Facebook Invites Get Restricted, Developers Cry
Posted by Nick O'Neill on February 29th, 2008 9:00 AMLast night Facebook finally turned on the invite restrictions that they have been speaking about for the past few weeks. I went and checked out a few of my apps all of which had now been limited to 12 invites per day. This drastic decrease in invitation limits is strangling the virality of applications and may soon kill much of what attracted developers to Facebook: the ability to quickly grab a large user base.
Without investing in advertising campaigns, new applications will find it increasingly difficult to experience much growth at all. Facebook argues that good applications will naturally spread and will in turn be rewarded. That nobody has come forward and suggested that their application has invite limits greater than 12 may suggest that there are no applications that have effectively leveraged the social graph.

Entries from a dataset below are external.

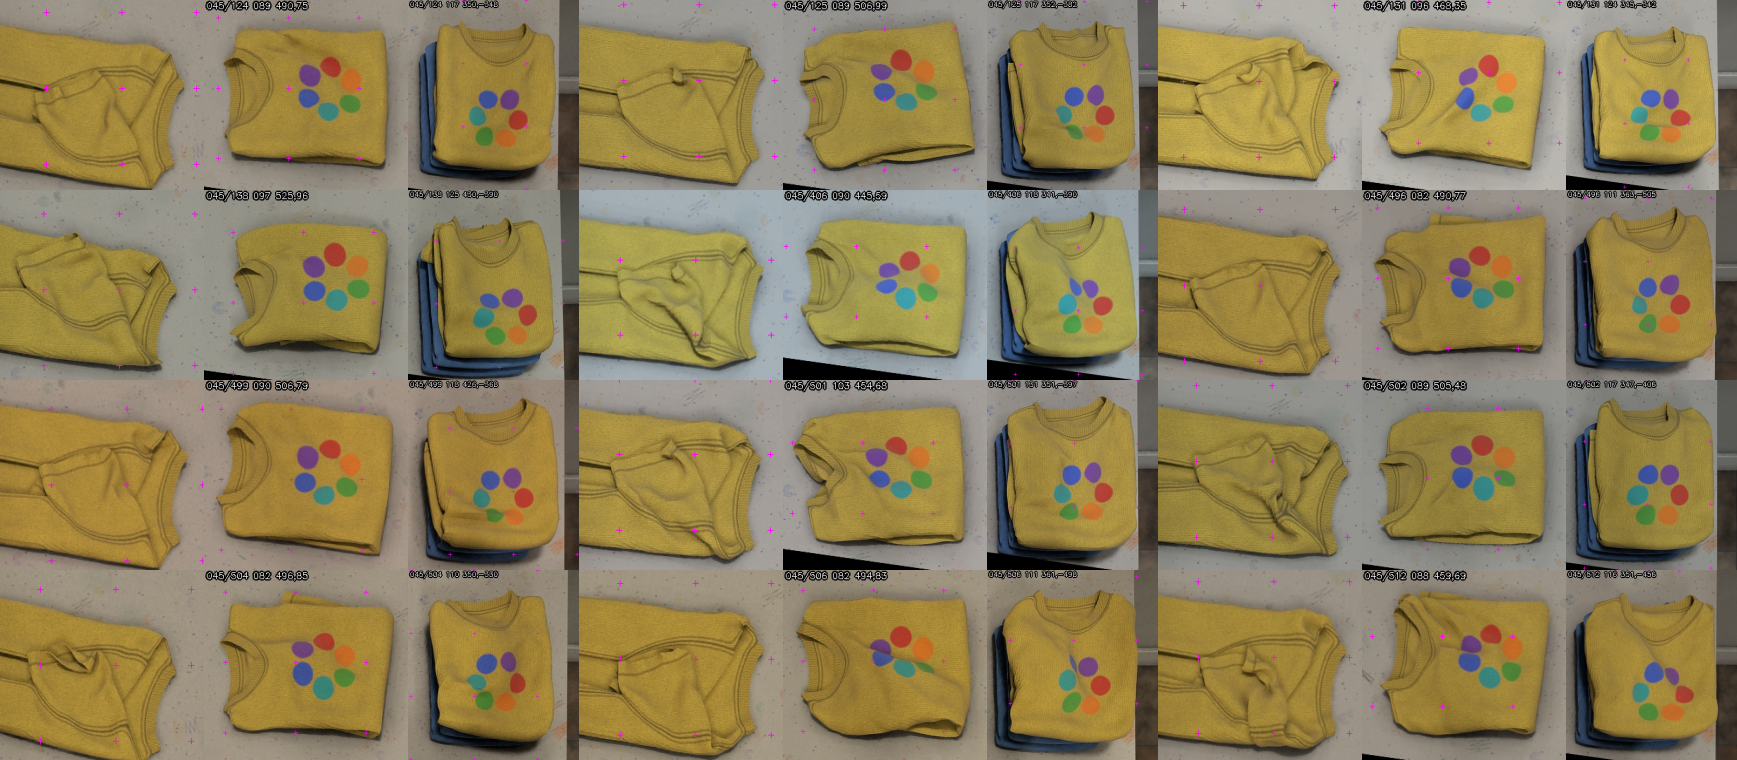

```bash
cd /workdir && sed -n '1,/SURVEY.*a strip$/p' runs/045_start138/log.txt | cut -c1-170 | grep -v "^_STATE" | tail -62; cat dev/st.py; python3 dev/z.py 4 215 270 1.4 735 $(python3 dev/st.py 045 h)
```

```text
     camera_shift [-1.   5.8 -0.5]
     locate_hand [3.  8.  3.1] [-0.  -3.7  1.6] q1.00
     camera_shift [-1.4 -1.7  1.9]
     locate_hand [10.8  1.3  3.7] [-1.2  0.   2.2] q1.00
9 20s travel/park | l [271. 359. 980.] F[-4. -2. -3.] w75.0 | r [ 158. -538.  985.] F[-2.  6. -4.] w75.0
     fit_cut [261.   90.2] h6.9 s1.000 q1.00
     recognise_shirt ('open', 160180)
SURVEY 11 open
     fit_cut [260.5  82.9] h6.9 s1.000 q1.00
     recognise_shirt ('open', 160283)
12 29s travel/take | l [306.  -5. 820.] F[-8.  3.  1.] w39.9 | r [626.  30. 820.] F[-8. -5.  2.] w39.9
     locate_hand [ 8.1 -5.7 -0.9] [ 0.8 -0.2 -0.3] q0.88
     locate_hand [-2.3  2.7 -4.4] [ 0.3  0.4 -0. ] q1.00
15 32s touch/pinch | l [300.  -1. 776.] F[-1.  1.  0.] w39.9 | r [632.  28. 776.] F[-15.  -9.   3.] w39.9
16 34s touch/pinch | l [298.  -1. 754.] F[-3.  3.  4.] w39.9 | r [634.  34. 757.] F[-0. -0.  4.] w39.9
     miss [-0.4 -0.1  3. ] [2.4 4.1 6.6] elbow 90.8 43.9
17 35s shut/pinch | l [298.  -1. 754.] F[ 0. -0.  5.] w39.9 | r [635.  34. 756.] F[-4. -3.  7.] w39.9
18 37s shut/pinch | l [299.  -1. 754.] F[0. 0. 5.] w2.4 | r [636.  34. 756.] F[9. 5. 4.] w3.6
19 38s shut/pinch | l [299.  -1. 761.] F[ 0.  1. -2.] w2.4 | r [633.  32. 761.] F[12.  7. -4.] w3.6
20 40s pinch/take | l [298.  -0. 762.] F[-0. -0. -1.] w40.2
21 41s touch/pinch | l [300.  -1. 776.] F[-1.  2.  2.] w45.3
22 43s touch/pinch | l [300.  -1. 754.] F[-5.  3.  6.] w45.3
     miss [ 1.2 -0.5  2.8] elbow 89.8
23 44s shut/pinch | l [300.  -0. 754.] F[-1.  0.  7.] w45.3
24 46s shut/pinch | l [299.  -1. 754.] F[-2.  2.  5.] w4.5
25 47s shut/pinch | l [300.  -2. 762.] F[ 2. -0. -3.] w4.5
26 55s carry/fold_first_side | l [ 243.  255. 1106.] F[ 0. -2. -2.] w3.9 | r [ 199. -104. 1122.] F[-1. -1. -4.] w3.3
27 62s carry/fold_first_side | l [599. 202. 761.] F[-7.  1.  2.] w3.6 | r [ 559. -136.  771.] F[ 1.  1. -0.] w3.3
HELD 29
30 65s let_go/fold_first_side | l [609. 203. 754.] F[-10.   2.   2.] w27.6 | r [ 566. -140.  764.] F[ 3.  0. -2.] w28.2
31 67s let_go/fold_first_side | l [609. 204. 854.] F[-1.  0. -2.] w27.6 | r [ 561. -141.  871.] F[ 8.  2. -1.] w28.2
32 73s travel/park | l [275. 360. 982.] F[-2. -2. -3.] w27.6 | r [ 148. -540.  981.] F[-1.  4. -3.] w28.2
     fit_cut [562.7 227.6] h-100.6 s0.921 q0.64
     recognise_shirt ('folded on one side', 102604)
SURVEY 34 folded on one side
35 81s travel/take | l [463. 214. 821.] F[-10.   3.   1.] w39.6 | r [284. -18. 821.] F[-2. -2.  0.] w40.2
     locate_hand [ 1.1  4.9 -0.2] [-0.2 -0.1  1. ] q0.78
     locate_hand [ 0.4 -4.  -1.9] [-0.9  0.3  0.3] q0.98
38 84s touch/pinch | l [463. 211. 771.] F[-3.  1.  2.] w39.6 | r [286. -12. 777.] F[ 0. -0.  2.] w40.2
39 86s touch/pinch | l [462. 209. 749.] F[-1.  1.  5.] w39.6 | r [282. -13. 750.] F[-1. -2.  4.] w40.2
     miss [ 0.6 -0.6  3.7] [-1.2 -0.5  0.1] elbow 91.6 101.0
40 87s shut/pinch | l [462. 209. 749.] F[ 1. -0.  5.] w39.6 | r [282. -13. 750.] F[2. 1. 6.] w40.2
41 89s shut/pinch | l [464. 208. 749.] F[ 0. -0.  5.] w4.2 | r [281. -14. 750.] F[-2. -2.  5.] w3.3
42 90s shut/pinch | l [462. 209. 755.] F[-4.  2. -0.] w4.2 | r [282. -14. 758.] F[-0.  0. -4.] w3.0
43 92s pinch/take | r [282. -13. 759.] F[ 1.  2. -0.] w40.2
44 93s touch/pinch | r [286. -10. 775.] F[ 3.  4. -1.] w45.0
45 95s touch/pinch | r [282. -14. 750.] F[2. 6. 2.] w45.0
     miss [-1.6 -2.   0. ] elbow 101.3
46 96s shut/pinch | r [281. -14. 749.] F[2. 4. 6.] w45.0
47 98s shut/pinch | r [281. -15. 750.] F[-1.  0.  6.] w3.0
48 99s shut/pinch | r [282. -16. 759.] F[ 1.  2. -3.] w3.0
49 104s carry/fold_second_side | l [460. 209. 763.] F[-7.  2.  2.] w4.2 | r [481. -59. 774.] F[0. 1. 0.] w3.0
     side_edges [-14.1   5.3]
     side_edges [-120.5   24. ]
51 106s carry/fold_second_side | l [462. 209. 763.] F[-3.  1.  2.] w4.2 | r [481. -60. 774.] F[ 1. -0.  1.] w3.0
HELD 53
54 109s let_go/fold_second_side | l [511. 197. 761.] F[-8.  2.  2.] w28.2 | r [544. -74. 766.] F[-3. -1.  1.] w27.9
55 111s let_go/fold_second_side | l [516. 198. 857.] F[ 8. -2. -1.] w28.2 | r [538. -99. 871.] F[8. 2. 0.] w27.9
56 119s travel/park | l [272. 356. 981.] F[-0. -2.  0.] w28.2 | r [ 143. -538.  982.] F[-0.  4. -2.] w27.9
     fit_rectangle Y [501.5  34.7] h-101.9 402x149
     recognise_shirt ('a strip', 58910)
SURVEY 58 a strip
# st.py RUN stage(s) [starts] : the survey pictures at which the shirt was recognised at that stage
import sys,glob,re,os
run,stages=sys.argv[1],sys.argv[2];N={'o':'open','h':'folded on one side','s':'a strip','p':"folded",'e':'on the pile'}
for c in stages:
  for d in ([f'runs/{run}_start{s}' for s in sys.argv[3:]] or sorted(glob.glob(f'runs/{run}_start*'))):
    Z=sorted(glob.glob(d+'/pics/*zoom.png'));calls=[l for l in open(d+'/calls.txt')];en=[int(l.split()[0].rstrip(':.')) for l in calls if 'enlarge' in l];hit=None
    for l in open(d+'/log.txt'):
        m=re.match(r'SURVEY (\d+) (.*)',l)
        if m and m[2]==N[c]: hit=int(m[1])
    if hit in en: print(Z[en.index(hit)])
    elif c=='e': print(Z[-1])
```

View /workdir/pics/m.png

One of two things will occur: (1) Facebook will end up killing all the virality of applications, or (2) better applications will begin to launch that offer users much more value and enable significant viral opportunity. The real test at this point is to find the first application that succeeds at this. Additionally, it would be great if Facebook provides developers with a little bit of advice on how to best optimize for the platform.
Has your app been placed in a good bucket? Have you seen any highly effective applications that enable you to invite more than 12 people at a time?







(4.64 out of 5)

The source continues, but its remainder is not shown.